Down by the Creek
We didn’t have a lot of money growing up, so traditional family vacation trips were rare.
What we did have, though, was 20 acres of land in the country, and plenty of time on our hands each summer to enjoy all it had to offer. Summers for the Scott kids — me, sister Erica and brother Andrew — were, looking back now, glorious 10-week-long vacations in and of themselves.
We’d walk or ride our vintage, banana-seat bikes the half-mile to Gramma and Papa’s house to play, make crafts and bake all day. We’d roleplay (bonnets and prairie skirts included) Little House on the Prairie in the ponderosa woods at our log cabin playhouse. We’d help mom weed the garden and harvest its bounty.
Perhaps best of all, we’d play at the creek.
While not really a true creek by definition — it would ebb down to a trickle in the peak of summer, and didn’t even have a name — the spring-fed stream winding along one side of our property was an endless source of exploration and imagination.
Surrounding the creek bed was lush, green vegetation that our dad would weed whack into trails free of stinging nettles. We hand-drew maps of the entire trail network and its respective landmarks, like “Cousin’s Island,” the “Blue Waterfall” and several narrow, plank footbridges across the creek. Along its shores, we each had our own “house,” areas cleared out in the underbrush with walls of vines and bushes.
We called our place at the creek “Roxaboxen.” We named it after a favorite picture book by the same name in which children in a desert town use rocks and broken glass to outline a village of their own, where they ride stick horses and explore nature.
We had stick horses, too. We also hauled down sets of plastic play dishes to prepare sawdust salads, and a dull plastic knife to cut up overgrown garden squash and zucchini that our quirky cat Chester would devour raw.

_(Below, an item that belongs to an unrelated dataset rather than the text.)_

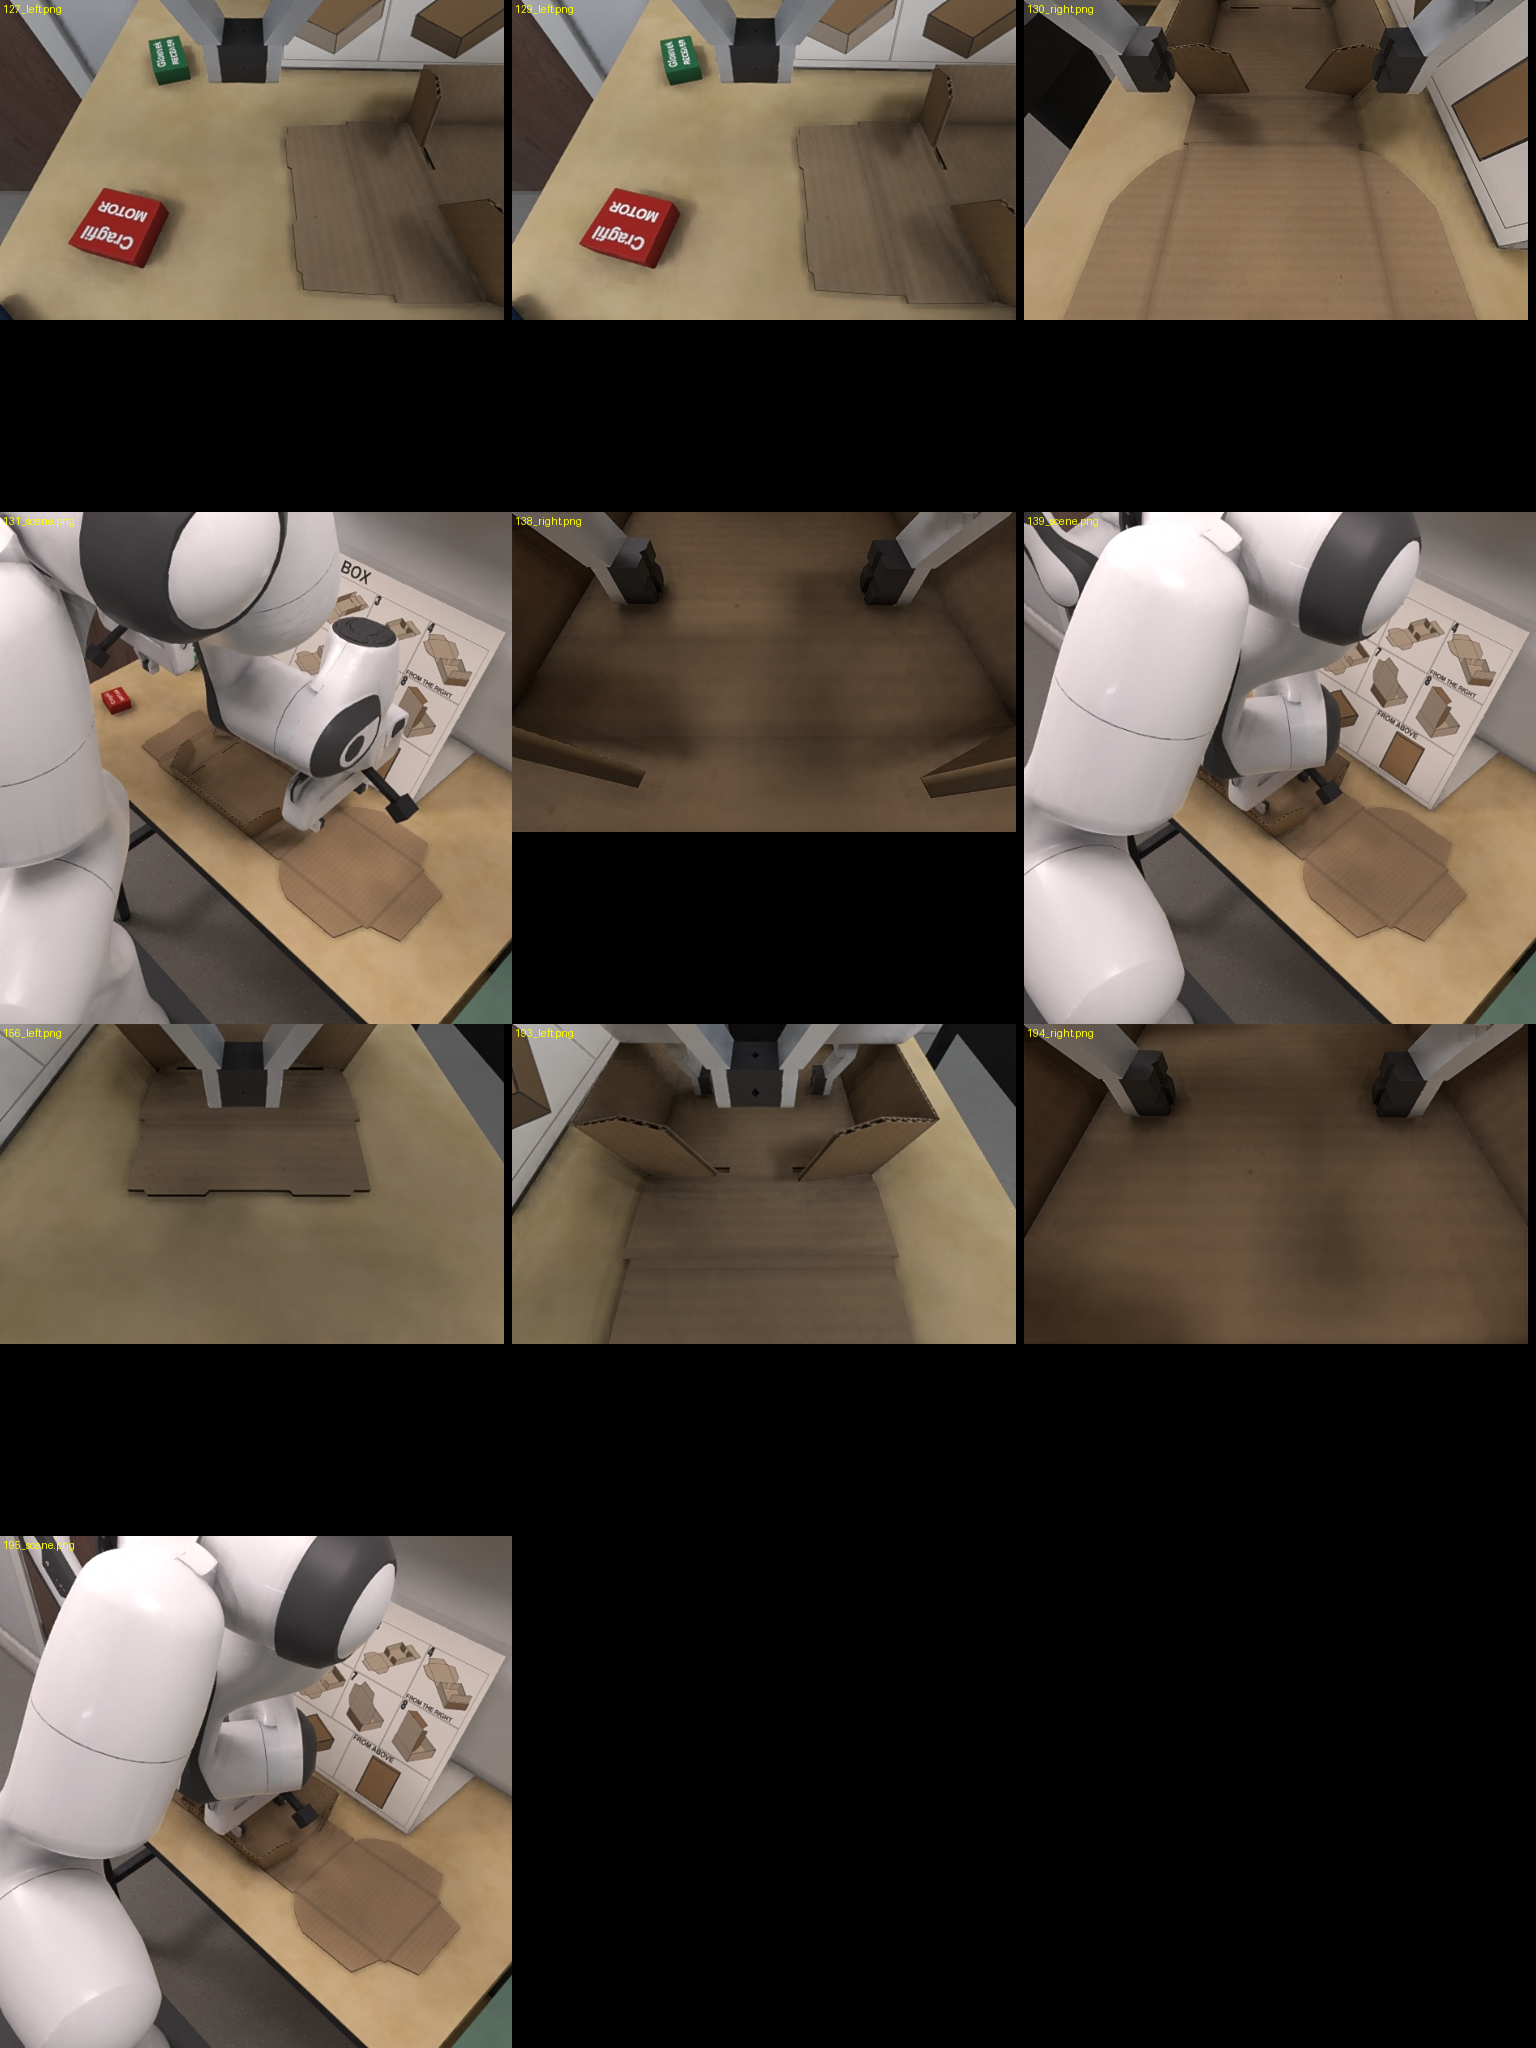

Sometimes, as siblings do, we’d get in fights, throwing sticks or handfuls of mud at each other. One time, in a rage, Erica grabbed a handful of webworms from a tree branch and threw them at me. To this day, I can’t think of the crawly pests without a heavy shudder.
At the end of each warm summer day at the creek, we’d tromp back up to the house for dinner, often covered in dirt, leaves, scratches and sunburns; tired, but already eager for the adventures ahead.